В течение всего первого периода истории японского сада господствует так называемый стиль синден (рис. 48 и 49; синден — главное здание в японском садовом ансамбле этого времени). Сад этого периода рассчитан главным образом на рассматривание его из синден, из беседок на берегу пруда или, наконец, с увеселительной лодки на пруду. В маленьких садах этого времени каменные дорожки состоят нередко из таких маленьких камней, что по ним в действительности ходить нельзя. Когда зрители сидят на корточках на циновках в главном зале дома, их взгляд бродит по крошечным каменным дорожкам, которые изящно вьются по саду. Однако маленькие сады никогда не должны быть уменьшены настолько, чтобы рисунок дорожек воспринимался только как узор. Необходимо, чтобы люди чувствовали себя в саду как в природе, поэтому обязательно должно быть установлено соответствующее соотношение между садом и природой. От дома через сад к природе искусственность оформления постепенно ослабевает.
В эпоху Гемпеи (1158–1185) и в последующую эпоху Камакура (до XIII века) японский сад претерпевает очень существенные изменения. Это время усиленных войн и распространения буддизма. Сад превращается в место самоуглубления. Появляются прохладные, тихие дорожки для гулянья, весь сад получает характер убежища отшельника. Вместо непрерывных удовольствий, на которые был рассчитан сад предыдущей эпохи, основная задача нового типа сада — дать посетителю возможность уединиться в тишине и спокойствии. Мост посреди сада из высокого, под которым могла проезжать увеселительная лодка, становится низким и потому более приспособленным для гулянья. Пруд теперь уже не предназначен для катания по нему; поэтому вместо чистой проточной воды предпочитают стоячую воду, болотистую и заросшую. Теперь сад рассчитан главным образом не на созерцание его из главного помещения, как раньше, а на восприятие его с самых различных точек зрения во время прогулки зрителя. В связи с этим развивается и новая техника садового искусства, называемая шихошомен (сёин), т. е. «всесторонняя лицевая сторона». Главной ее целью является развертывать перед двигающимся в самых различных направлениях зрителем разнообразные живописные виды.

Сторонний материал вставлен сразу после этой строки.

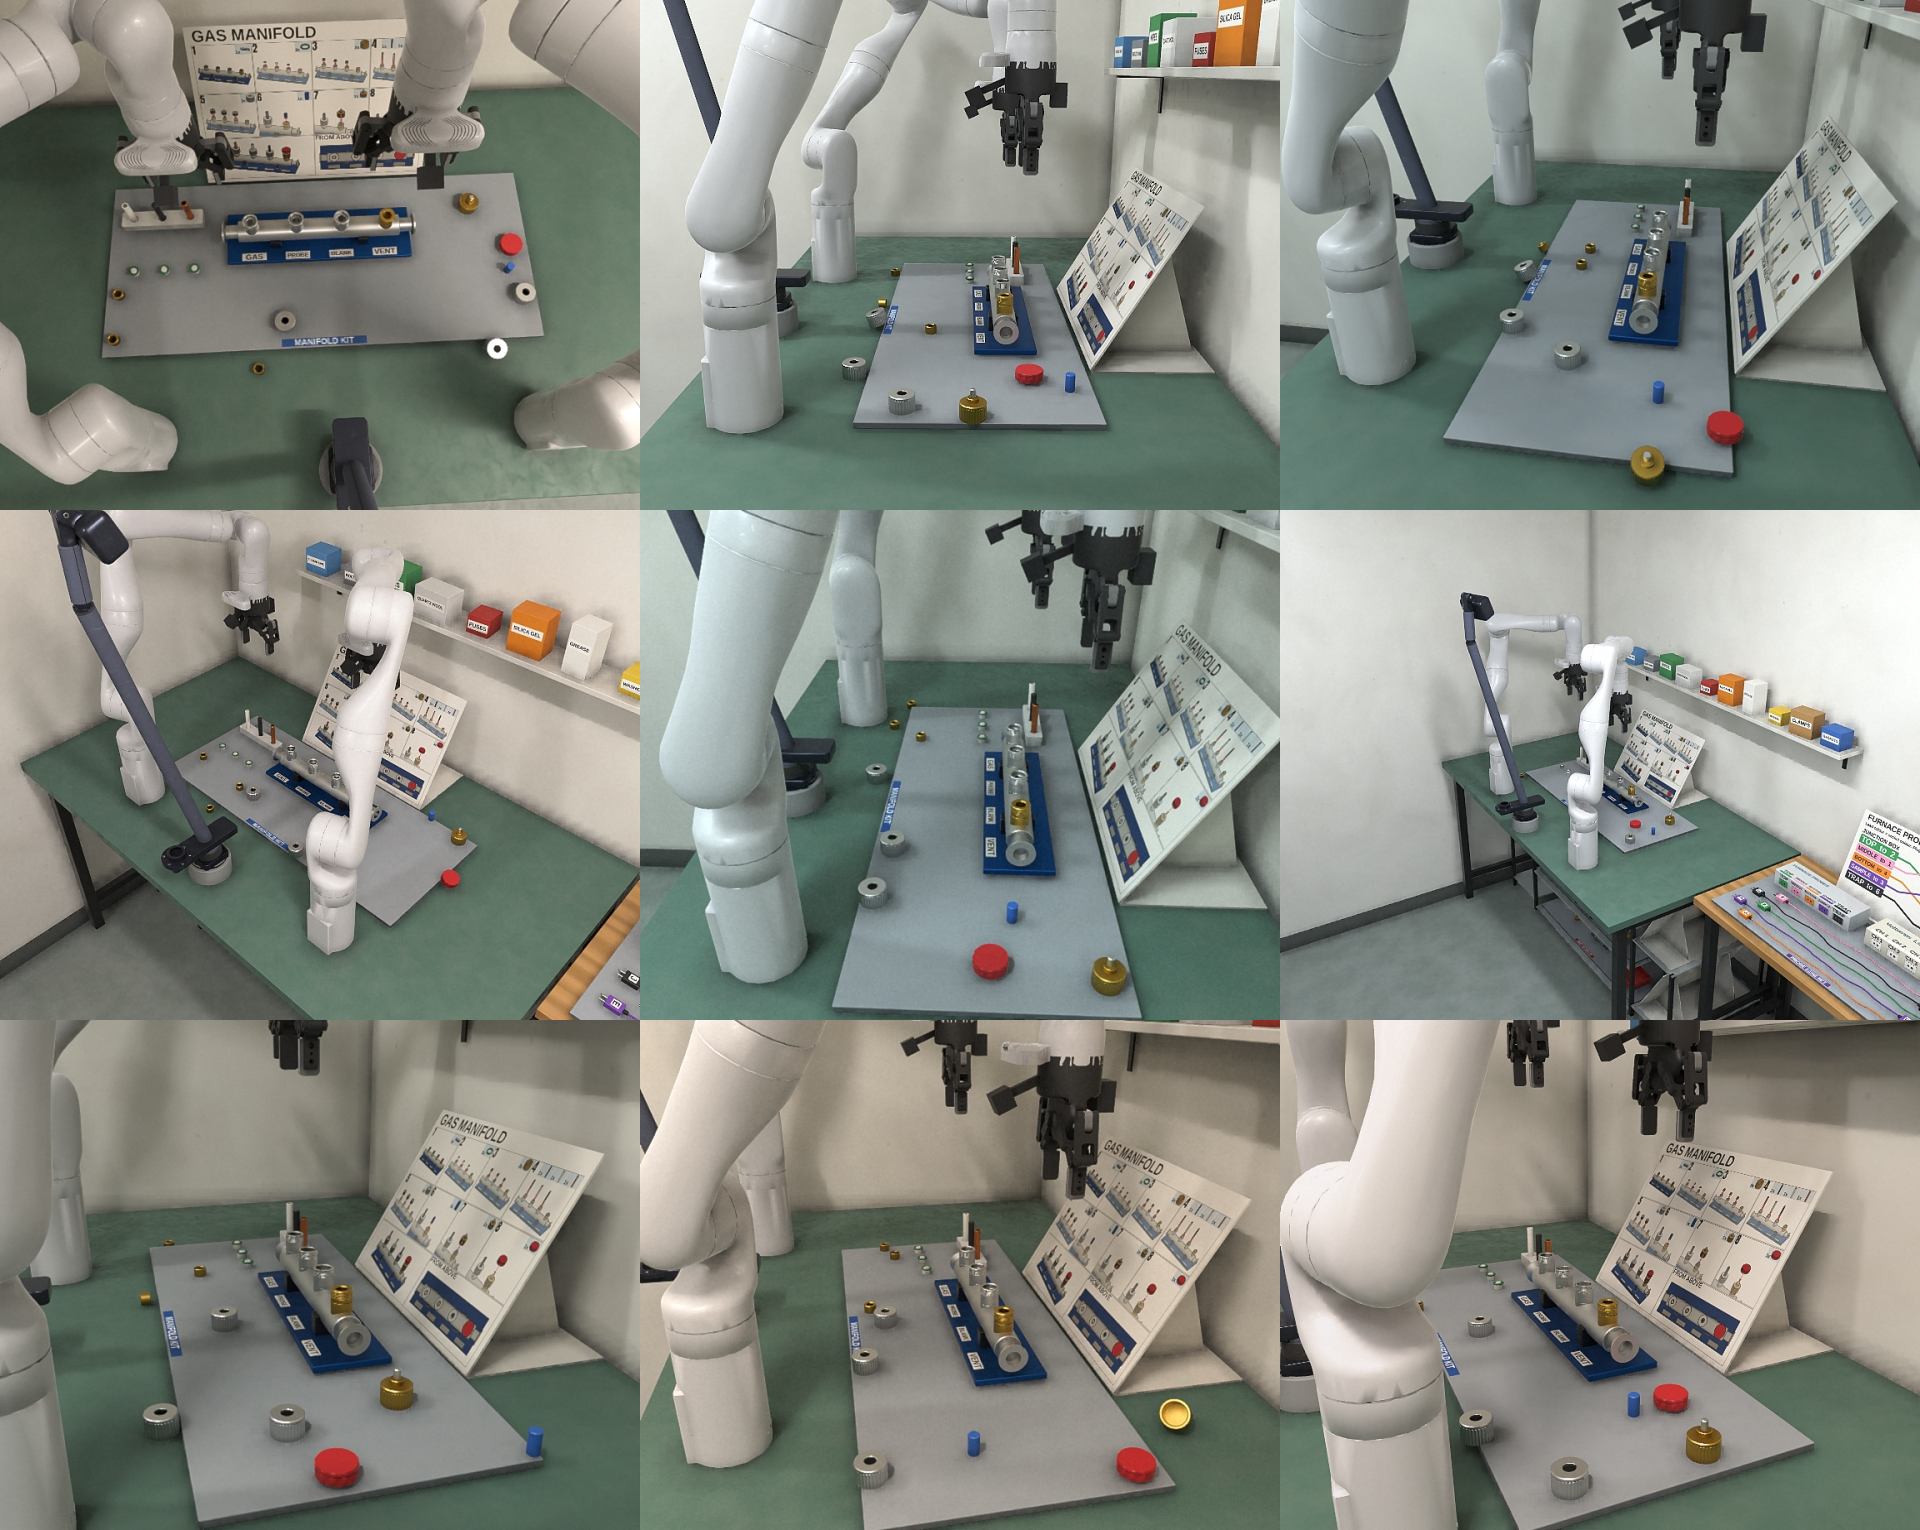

Садовое искусство пережило в Японии особый расцвет во второй половине XV века. В это время сады принадлежат почти исключительно буддийским храмам. Интересной проблемой истории японского садового искусства этого времени является влияние на него живописи. Основные черты японского сада XV века состоят в стремлении избегать роскоши, простоте, крайней чистоте, самоуглубленной молчаливости, скромности, возвышении над земными делами и т. д. Храм располагают обычно в красивом пейзаже, в горах, далеко от людей. При этом сад понимается как часть жилья и храма.
Особое внимание обращают в это время на то, чтобы по возможности целостно и законченно разработать переход между ландшафтом и садом, которые непосредственно продолжают друг друга. Обыкновенно сад располагают на высоком месте. В самом саду от его центра к периферии — к его наружным границам — деревья расположены все гуще и становятся все выше. За ними вдали вырисовываются ленты гор. Расположение сада на холме создает естественный переход между садом и окружающей природой, так как сад по возможности занимает всю вершину холма. Вместе с тем из такого расположения вытекает известная дистанция между садом и ландшафтом.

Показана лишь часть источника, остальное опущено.